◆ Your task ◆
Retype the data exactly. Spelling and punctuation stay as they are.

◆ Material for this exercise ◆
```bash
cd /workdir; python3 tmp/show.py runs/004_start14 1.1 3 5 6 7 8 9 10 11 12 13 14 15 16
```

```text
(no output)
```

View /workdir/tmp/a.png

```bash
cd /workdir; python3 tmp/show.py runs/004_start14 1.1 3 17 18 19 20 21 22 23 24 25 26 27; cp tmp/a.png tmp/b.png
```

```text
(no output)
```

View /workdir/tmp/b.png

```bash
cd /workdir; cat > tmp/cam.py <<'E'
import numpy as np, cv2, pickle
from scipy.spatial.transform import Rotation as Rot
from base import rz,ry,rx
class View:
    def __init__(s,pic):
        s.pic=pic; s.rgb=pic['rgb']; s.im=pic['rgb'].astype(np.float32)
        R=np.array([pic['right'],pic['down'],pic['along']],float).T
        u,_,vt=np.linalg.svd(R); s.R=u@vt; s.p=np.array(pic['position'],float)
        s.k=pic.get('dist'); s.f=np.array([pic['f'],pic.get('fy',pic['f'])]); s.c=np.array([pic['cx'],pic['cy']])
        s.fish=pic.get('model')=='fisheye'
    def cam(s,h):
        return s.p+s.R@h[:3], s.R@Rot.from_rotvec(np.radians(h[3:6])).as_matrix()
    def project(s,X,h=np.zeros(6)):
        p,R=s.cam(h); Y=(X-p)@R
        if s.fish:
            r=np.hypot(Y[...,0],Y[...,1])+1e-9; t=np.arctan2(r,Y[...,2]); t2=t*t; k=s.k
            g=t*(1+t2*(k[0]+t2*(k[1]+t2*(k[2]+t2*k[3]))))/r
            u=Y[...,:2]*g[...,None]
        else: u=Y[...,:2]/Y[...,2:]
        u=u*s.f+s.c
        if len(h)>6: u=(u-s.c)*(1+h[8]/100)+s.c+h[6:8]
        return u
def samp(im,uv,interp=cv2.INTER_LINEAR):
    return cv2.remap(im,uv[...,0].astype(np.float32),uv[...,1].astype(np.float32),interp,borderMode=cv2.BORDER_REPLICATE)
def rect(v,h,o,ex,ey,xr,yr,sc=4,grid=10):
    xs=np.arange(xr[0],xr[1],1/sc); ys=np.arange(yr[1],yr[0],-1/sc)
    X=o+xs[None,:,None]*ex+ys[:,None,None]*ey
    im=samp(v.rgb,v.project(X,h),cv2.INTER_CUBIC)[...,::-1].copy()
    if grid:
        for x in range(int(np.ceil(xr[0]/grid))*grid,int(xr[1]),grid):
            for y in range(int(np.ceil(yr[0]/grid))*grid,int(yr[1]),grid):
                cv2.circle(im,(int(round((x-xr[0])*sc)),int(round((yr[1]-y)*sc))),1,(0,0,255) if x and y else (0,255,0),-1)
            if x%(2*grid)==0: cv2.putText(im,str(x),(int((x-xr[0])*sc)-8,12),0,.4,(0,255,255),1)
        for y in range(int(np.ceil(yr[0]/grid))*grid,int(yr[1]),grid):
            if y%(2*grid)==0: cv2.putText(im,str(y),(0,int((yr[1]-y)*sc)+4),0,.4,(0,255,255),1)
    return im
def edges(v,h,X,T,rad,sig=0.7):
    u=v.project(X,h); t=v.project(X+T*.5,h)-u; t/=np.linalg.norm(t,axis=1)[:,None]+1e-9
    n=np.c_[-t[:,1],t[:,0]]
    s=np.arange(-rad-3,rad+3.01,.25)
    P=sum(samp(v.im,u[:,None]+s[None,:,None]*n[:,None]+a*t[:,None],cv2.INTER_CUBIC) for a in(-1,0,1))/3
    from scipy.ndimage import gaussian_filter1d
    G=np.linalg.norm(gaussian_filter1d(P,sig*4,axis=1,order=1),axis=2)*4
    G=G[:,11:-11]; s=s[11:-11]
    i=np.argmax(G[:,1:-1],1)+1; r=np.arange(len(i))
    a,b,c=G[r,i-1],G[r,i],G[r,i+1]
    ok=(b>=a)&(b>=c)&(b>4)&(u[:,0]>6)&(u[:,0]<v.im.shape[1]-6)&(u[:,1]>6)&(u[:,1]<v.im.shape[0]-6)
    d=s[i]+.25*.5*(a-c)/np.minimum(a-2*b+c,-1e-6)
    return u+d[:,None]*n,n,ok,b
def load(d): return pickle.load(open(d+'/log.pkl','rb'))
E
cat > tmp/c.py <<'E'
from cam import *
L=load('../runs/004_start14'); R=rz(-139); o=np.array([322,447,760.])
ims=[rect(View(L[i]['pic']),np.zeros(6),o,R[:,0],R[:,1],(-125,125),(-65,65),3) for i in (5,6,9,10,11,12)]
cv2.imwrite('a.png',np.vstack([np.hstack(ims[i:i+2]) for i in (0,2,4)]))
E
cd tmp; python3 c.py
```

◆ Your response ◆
```bash
cd /workdir; python3 tmp/show.py runs/004_start14 1.1 3 5 6 7 8 9 10 11 12 13 14 15 16
```

```text
(no output)
```

View /workdir/tmp/a.png

```bash
cd /workdir; python3 tmp/show.py runs/004_start14 1.1 3 17 18 19 20 21 22 23 24 25 26 27; cp tmp/a.png tmp/b.png
```

```text
(no output)
```

View /workdir/tmp/b.png

```bash
cd /workdir; cat > tmp/cam.py <<'E'
import numpy as np, cv2, pickle
from scipy.spatial.transform import Rotation as Rot
from base import rz,ry,rx
class View:
    def __init__(s,pic):
        s.pic=pic; s.rgb=pic['rgb']; s.im=pic['rgb'].astype(np.float32)
        R=np.array([pic['right'],pic['down'],pic['along']],float).T
        u,_,vt=np.linalg.svd(R); s.R=u@vt; s.p=np.array(pic['position'],float)
        s.k=pic.get('dist'); s.f=np.array([pic['f'],pic.get('fy',pic['f'])]); s.c=np.array([pic['cx'],pic['cy']])
        s.fish=pic.get('model')=='fisheye'
    def cam(s,h):
        return s.p+s.R@h[:3], s.R@Rot.from_rotvec(np.radians(h[3:6])).as_matrix()
    def project(s,X,h=np.zeros(6)):
        p,R=s.cam(h); Y=(X-p)@R
        if s.fish:
            r=np.hypot(Y[...,0],Y[...,1])+1e-9; t=np.arctan2(r,Y[...,2]); t2=t*t; k=s.k
            g=t*(1+t2*(k[0]+t2*(k[1]+t2*(k[2]+t2*k[3]))))/r
            u=Y[...,:2]*g[...,None]
        else: u=Y[...,:2]/Y[...,2:]
        u=u*s.f+s.c
        if len(h)>6: u=(u-s.c)*(1+h[8]/100)+s.c+h[6:8]
        return u
def samp(im,uv,interp=cv2.INTER_LINEAR):
    return cv2.remap(im,uv[...,0].astype(np.float32),uv[...,1].astype(np.float32),interp,borderMode=cv2.BORDER_REPLICATE)
def rect(v,h,o,ex,ey,xr,yr,sc=4,grid=10):
    xs=np.arange(xr[0],xr[1],1/sc); ys=np.arange(yr[1],yr[0],-1/sc)
    X=o+xs[None,:,None]*ex+ys[:,None,None]*ey
    im=samp(v.rgb,v.project(X,h),cv2.INTER_CUBIC)[...,::-1].copy()
    if grid:
        for x in range(int(np.ceil(xr[0]/grid))*grid,int(xr[1]),grid):
            for y in range(int(np.ceil(yr[0]/grid))*grid,int(yr[1]),grid):
                cv2.circle(im,(int(round((x-xr[0])*sc)),int(round((yr[1]-y)*sc))),1,(0,0,255) if x and y else (0,255,0),-1)
            if x%(2*grid)==0: cv2.putText(im,str(x),(int((x-xr[0])*sc)-8,12),0,.4,(0,255,255),1)
        for y in range(int(np.ceil(yr[0]/grid))*grid,int(yr[1]),grid):
            if y%(2*grid)==0: cv2.putText(im,str(y),(0,int((yr[1]-y)*sc)+4),0,.4,(0,255,255),1)
    return im
def edges(v,h,X,T,rad,sig=0.7):
    u=v.project(X,h); t=v.project(X+T*.5,h)-u; t/=np.linalg.norm(t,axis=1)[:,None]+1e-9
    n=np.c_[-t[:,1],t[:,0]]
    s=np.arange(-rad-3,rad+3.01,.25)
    P=sum(samp(v.im,u[:,None]+s[None,:,None]*n[:,None]+a*t[:,None],cv2.INTER_CUBIC) for a in(-1,0,1))/3
    from scipy.ndimage import gaussian_filter1d
    G=np.linalg.norm(gaussian_filter1d(P,sig*4,axis=1,order=1),axis=2)*4
    G=G[:,11:-11]; s=s[11:-11]
    i=np.argmax(G[:,1:-1],1)+1; r=np.arange(len(i))
    a,b,c=G[r,i-1],G[r,i],G[r,i+1]
    ok=(b>=a)&(b>=c)&(b>4)&(u[:,0]>6)&(u[:,0]<v.im.shape[1]-6)&(u[:,1]>6)&(u[:,1]<v.im.shape[0]-6)
    d=s[i]+.25*.5*(a-c)/np.minimum(a-2*b+c,-1e-6)
    return u+d[:,None]*n,n,ok,b
def load(d): return pickle.load(open(d+'/log.pkl','rb'))
E
cat > tmp/c.py <<'E'
from cam import *
L=load('../runs/004_start14'); R=rz(-139); o=np.array([322,447,760.])
ims=[rect(View(L[i]['pic']),np.zeros(6),o,R[:,0],R[:,1],(-125,125),(-65,65),3) for i in (5,6,9,10,11,12)]
cv2.imwrite('a.png',np.vstack([np.hstack(ims[i:i+2]) for i in (0,2,4)]))
E
cd tmp; python3 c.py
```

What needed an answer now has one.